Zwölf Mädchen vom Giesinger Mädchentreff und vom Freizeittreff 103er testeten im Rahmen des Osterferienprogramms zum Thema „Menschen mit Körper- und Sinnesbehinderung“ am 7.4.2010 ihren Stadtteil auf Barrierefreiheit. Ebenfalls mit dabei war Carmen Muck vom BA 17, die voller Tatendrang den Stadtteilcheck begleitete und selbst erlebte, dass es noch einige Stellen in Obergiesing gibt, die nicht barrierefrei sind.
Beim ersten Stadtteilcheck in Obergiesing hatten die Mädchen erstmal mit dem ganz normalen Gehweg zu kämpfen.
Die leichte Schräge zur Straße hin ist super, wenn es regnet und das Wasser abfließen kann, wenn man jedoch mit einem Rollstuhl unterwegs ist, bedeutet es vor allem viel Kraftaufwand beim Gegensteuern. Doch nach einer kurzen Gewöhnungsphase rollten die Mädchen immer schneller vorwärts und hatten auch bei den nächsten Straßenübergängen kein Problem, denn alles ist schön abgeflacht. Doch was für die einen perfekt ist kann für andere, in diesem Fall Blinde und Sehbeeinträchtigte, zur Gefahr werden. Denn komplett abgesenkte Bordsteine sind mit dem Blindenlangstock nicht fühlbar, so dass man nicht merkt, dass man schon auf der Straße steht. Deswegen hat man z.B. im Behindertenbeirat der Stadt München den Kompromiss geschlossen, dass die Bordsteine an Übergängen auf 3 cm abgeflacht werden – überwindbar für Rollis, tastbar für Blinde. Die Umsetzung dieses Beschlusses ist in Obergiesing notwendig an der Landlstraße Ecke Rottachstraße, an der Kreuzung Deisenhofener Straße Herzogstandstraße und an der Raintaler Straße Ecke Deisenhofener Straße.

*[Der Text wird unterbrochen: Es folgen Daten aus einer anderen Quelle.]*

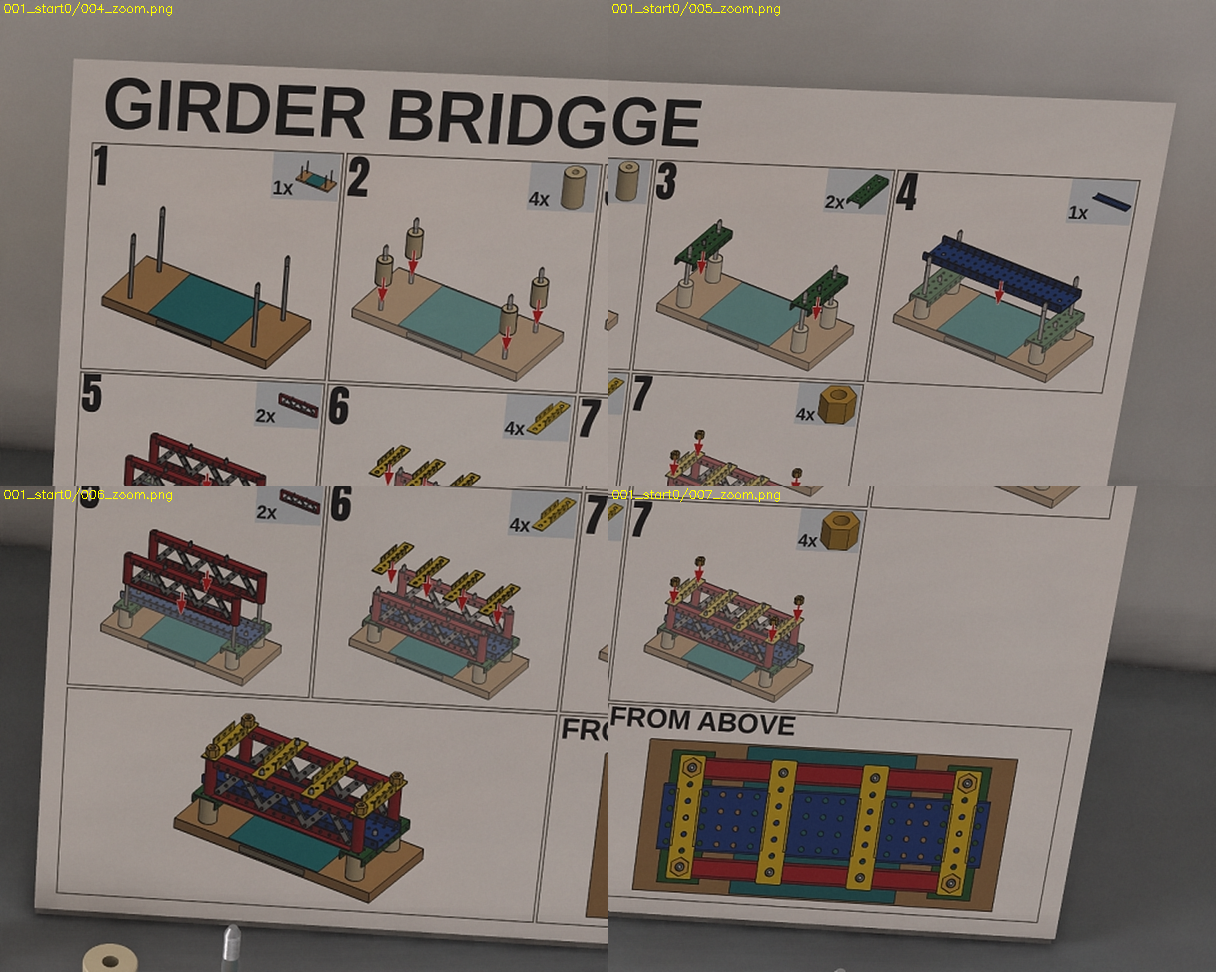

Ein weiteres Hindernis für Blinde stellten die Mädchen an zwei Ampelanlagen fest: an der Kreuzung Deisenhofener Straße Herzogstandstraße und an der Kreuzung Deisenhofener Straße Tegernseer Landstraße. Diese sind nicht mit einem taktil-akustischen Signal ausgestattet, welches durch Tick-Geräusche den Standort anzeigt und durch einen vibrierenden Pfeil an der Unterseite des „gelben Kästchens“ vermittelt, wann es grün ist. Ohne ein solches Signal müssen sich Blinde und stark Sehbeeinträchtigte allein auf ihr Gehör verlassen, um am Motorengeräusch der fahrenden und stehenden Autos zu erkennen, wann sie sicher die Straße überqueren können. Durch den hohen Geräuschpegel an den viel befahrenen Straßen war dies für die beteiligten Mädchen jedoch unmöglich.
Einer der Höhepunkte des Stadtteilchecks war sicherlich die U-Bahn-Fahrt von der Silberhornstraße zur Untersbergstraße, auch wenn der Weg in das Untergeschoss einige Hürden beinhaltete. So ist der Aufzug an der Silberhornstraße, um von der Oberfläche ins Sperrengeschoß zu gelangen, in die Fassade eines Gebäudes eingebaut und nur sehr schwer auffindbar. Ein großes Schild in kontrastreichen Farben – blauer Hintergrund mit weißer Schrift – eignet sich besonders gut, um einfache Abhilfe schaffen. Den kaputten Aufzug vom Sperrengeschoß zum Bahnsteig an der Silberhornstraße konnten die Teilnehmerinnen nur überwinden, indem sie ihre Rollstühle unter den Arm nahmen und die Treppe hinunter trugen, ein Glück, welches „wirklichen“ Menschen im Rollstuhl nicht vergönnt ist.
Am Ende des erlebnisreichen Stadtteilchecks kauften die Mädchen noch das Essen für den darauf folgenden Tag ein, an dem es hieß „Essen im Dunkeln“ – ein weiteres Projekt des Kreisjugendring München-Stadt. Eine detaillierte Auflistung der getesteten Stellen in Obergiesing wird an den BA 17 übergeben um im Sinne der Nachhaltigkeit bauliche Veränderungen anzustoßen.